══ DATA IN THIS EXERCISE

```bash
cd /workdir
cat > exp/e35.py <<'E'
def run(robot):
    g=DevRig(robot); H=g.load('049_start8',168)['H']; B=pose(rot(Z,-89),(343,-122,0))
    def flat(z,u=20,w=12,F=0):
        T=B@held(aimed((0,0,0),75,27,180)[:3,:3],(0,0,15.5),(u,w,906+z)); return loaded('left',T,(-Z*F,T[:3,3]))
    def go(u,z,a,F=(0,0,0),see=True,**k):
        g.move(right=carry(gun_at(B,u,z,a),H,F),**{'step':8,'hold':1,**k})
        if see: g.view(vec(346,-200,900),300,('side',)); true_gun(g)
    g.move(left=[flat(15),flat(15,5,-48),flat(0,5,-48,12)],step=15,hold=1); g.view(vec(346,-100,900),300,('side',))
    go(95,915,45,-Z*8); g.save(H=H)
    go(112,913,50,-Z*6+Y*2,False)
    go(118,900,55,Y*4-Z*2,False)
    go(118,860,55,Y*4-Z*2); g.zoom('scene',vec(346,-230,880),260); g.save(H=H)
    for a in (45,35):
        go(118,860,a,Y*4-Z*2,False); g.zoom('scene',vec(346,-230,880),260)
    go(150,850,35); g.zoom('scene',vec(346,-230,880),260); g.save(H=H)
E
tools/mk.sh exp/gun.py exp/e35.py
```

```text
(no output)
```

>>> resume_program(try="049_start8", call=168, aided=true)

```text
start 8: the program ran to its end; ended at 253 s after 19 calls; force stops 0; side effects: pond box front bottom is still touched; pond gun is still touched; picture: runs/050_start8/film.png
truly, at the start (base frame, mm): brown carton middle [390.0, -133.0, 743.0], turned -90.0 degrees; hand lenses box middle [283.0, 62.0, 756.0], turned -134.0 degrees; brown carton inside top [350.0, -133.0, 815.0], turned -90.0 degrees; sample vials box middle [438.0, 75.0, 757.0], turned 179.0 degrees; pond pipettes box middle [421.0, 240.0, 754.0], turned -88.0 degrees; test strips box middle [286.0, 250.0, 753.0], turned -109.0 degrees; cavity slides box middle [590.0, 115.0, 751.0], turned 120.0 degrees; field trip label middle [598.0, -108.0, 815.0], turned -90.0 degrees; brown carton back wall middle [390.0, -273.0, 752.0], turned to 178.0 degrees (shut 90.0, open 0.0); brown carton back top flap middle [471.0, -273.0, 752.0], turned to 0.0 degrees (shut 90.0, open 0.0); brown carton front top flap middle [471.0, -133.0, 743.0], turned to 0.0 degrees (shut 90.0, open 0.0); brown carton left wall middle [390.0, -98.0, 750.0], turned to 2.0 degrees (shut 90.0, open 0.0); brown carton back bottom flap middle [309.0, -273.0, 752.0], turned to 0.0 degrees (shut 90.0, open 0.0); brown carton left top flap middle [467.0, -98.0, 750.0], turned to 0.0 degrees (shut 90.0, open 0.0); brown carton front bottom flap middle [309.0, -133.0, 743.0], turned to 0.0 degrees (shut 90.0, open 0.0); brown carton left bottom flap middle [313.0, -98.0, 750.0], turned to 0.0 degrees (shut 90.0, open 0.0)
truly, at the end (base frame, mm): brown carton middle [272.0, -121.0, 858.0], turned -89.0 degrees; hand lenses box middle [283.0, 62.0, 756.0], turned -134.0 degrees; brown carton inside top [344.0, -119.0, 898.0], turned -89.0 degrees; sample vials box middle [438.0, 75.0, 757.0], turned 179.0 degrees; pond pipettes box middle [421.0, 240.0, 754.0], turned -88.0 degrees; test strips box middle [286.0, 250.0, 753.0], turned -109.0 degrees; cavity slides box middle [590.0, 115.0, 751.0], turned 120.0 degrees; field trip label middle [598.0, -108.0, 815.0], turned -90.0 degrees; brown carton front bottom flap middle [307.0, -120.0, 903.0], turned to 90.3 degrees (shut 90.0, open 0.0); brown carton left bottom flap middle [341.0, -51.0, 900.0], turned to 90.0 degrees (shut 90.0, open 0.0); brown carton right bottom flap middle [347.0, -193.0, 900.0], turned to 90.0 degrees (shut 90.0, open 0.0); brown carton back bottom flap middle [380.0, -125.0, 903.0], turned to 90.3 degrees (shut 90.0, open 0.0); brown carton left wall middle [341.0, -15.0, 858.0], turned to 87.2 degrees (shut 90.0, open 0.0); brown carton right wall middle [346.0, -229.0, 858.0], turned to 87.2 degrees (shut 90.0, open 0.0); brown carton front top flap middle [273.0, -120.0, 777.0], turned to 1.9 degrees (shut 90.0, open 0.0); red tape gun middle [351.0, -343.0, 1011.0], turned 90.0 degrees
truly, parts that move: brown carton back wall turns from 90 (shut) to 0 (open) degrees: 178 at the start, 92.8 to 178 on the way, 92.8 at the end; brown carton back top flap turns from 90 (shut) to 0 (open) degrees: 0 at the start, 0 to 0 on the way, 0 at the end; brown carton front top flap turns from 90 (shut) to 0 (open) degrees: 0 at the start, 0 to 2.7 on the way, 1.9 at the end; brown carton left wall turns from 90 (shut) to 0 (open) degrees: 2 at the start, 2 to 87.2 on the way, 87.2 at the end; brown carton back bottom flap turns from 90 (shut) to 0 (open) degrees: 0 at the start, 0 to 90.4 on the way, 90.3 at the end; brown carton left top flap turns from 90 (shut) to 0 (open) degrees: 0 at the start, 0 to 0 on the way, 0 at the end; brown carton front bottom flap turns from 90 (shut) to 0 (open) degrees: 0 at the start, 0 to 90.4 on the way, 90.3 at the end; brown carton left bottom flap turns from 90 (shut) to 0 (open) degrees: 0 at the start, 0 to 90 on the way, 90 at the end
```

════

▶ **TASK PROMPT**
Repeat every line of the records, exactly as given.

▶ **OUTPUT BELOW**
```bash
cd /workdir
cat > exp/e35.py <<'E'
def run(robot):
    g=DevRig(robot); H=g.load('049_start8',168)['H']; B=pose(rot(Z,-89),(343,-122,0))
    def flat(z,u=20,w=12,F=0):
        T=B@held(aimed((0,0,0),75,27,180)[:3,:3],(0,0,15.5),(u,w,906+z)); return loaded('left',T,(-Z*F,T[:3,3]))
    def go(u,z,a,F=(0,0,0),see=True,**k):
        g.move(right=carry(gun_at(B,u,z,a),H,F),**{'step':8,'hold':1,**k})
        if see: g.view(vec(346,-200,900),300,('side',)); true_gun(g)
    g.move(left=[flat(15),flat(15,5,-48),flat(0,5,-48,12)],step=15,hold=1); g.view(vec(346,-100,900),300,('side',))
    go(95,915,45,-Z*8); g.save(H=H)
    go(112,913,50,-Z*6+Y*2,False)
    go(118,900,55,Y*4-Z*2,False)
    go(118,860,55,Y*4-Z*2); g.zoom('scene',vec(346,-230,880),260); g.save(H=H)
    for a in (45,35):
        go(118,860,a,Y*4-Z*2,False); g.zoom('scene',vec(346,-230,880),260)
    go(150,850,35); g.zoom('scene',vec(346,-230,880),260); g.save(H=H)
E
tools/mk.sh exp/gun.py exp/e35.py
```

```text
(no output)
```

>>> resume_program(try="049_start8", call=168, aided=true)

```text
start 8: the program ran to its end; ended at 253 s after 19 calls; force stops 0; side effects: pond box front bottom is still touched; pond gun is still touched; picture: runs/050_start8/film.png
truly, at the start (base frame, mm): brown carton middle [390.0, -133.0, 743.0], turned -90.0 degrees; hand lenses box middle [283.0, 62.0, 756.0], turned -134.0 degrees; brown carton inside top [350.0, -133.0, 815.0], turned -90.0 degrees; sample vials box middle [438.0, 75.0, 757.0], turned 179.0 degrees; pond pipettes box middle [421.0, 240.0, 754.0], turned -88.0 degrees; test strips box middle [286.0, 250.0, 753.0], turned -109.0 degrees; cavity slides box middle [590.0, 115.0, 751.0], turned 120.0 degrees; field trip label middle [598.0, -108.0, 815.0], turned -90.0 degrees; brown carton back wall middle [390.0, -273.0, 752.0], turned to 178.0 degrees (shut 90.0, open 0.0); brown carton back top flap middle [471.0, -273.0, 752.0], turned to 0.0 degrees (shut 90.0, open 0.0); brown carton front top flap middle [471.0, -133.0, 743.0], turned to 0.0 degrees (shut 90.0, open 0.0); brown carton left wall middle [390.0, -98.0, 750.0], turned to 2.0 degrees (shut 90.0, open 0.0); brown carton back bottom flap middle [309.0, -273.0, 752.0], turned to 0.0 degrees (shut 90.0, open 0.0); brown carton left top flap middle [467.0, -98.0, 750.0], turned to 0.0 degrees (shut 90.0, open 0.0); brown carton front bottom flap middle [309.0, -133.0, 743.0], turned to 0.0 degrees (shut 90.0, open 0.0); brown carton left bottom flap middle [313.0, -98.0, 750.0], turned to 0.0 degrees (shut 90.0, open 0.0)
truly, at the end (base frame, mm): brown carton middle [272.0, -121.0, 858.0], turned -89.0 degrees; hand lenses box middle [283.0, 62.0, 756.0], turned -134.0 degrees; brown carton inside top [344.0, -119.0, 898.0], turned -89.0 degrees; sample vials box middle [438.0, 75.0, 757.0], turned 179.0 degrees; pond pipettes box middle [421.0, 240.0, 754.0], turned -88.0 degrees; test strips box middle [286.0, 250.0, 753.0], turned -109.0 degrees; cavity slides box middle [590.0, 115.0, 751.0], turned 120.0 degrees; field trip label middle [598.0, -108.0, 815.0], turned -90.0 degrees; brown carton front bottom flap middle [307.0, -120.0, 903.0], turned to 90.3 degrees (shut 90.0, open 0.0); brown carton left bottom flap middle [341.0, -51.0, 900.0], turned to 90.0 degrees (shut 90.0, open 0.0); brown carton right bottom flap middle [347.0, -193.0, 900.0], turned to 90.0 degrees (shut 90.0, open 0.0); brown carton back bottom flap middle [380.0, -125.0, 903.0], turned to 90.3 degrees (shut 90.0, open 0.0); brown carton left wall middle [341.0, -15.0, 858.0], turned to 87.2 degrees (shut 90.0, open 0.0); brown carton right wall middle [346.0, -229.0, 858.0], turned to 87.2 degrees (shut 90.0, open 0.0); brown carton front top flap middle [273.0, -120.0, 777.0], turned to 1.9 degrees (shut 90.0, open 0.0); red tape gun middle [351.0, -343.0, 1011.0], turned 90.0 degrees
truly, parts that move: brown carton back wall turns from 90 (shut) to 0 (open) degrees: 178 at the start, 92.8 to 178 on the way, 92.8 at the end; brown carton back top flap turns from 90 (shut) to 0 (open) degrees: 0 at the start, 0 to 0 on the way, 0 at the end; brown carton front top flap turns from 90 (shut) to 0 (open) degrees: 0 at the start, 0 to 2.7 on the way, 1.9 at the end; brown carton left wall turns from 90 (shut) to 0 (open) degrees: 2 at the start, 2 to 87.2 on the way, 87.2 at the end; brown carton back bottom flap turns from 90 (shut) to 0 (open) degrees: 0 at the start, 0 to 90.4 on the way, 90.3 at the end; brown carton left top flap turns from 90 (shut) to 0 (open) degrees: 0 at the start, 0 to 0 on the way, 0 at the end; brown carton front bottom flap turns from 90 (shut) to 0 (open) degrees: 0 at the start, 0 to 90.4 on the way, 90.3 at the end; brown carton left bottom flap turns from 90 (shut) to 0 (open) degrees: 0 at the start, 0 to 90 on the way, 90 at the end
```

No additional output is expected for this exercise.